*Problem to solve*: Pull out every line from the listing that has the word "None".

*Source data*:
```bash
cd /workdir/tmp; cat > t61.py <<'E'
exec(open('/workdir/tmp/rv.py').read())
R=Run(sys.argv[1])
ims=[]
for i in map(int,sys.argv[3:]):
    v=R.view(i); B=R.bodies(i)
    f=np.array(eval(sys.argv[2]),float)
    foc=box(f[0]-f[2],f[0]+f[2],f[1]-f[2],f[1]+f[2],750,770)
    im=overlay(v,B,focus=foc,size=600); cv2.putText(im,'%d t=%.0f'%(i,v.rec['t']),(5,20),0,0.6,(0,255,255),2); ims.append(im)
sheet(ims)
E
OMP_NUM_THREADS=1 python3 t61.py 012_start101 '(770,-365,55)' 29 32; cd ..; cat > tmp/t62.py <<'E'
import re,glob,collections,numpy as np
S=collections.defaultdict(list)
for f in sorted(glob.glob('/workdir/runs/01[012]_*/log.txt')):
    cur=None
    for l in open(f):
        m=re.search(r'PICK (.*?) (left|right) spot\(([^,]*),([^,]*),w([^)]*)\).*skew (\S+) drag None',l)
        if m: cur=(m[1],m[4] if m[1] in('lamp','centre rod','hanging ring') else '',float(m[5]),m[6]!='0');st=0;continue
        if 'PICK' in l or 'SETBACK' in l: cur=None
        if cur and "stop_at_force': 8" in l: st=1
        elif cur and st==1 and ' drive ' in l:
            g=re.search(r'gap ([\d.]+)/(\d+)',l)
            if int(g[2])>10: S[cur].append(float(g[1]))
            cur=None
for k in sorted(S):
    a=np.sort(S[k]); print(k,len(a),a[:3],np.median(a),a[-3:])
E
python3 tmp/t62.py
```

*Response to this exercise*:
    cur=None
        m=re.search(r'PICK (.*?) (left|right) spot\(([^,]*),([^,]*),w([^)]*)\).*skew (\S+) drag None',l)
        if 'PICK' in l or 'SETBACK' in l: cur=None
            cur=None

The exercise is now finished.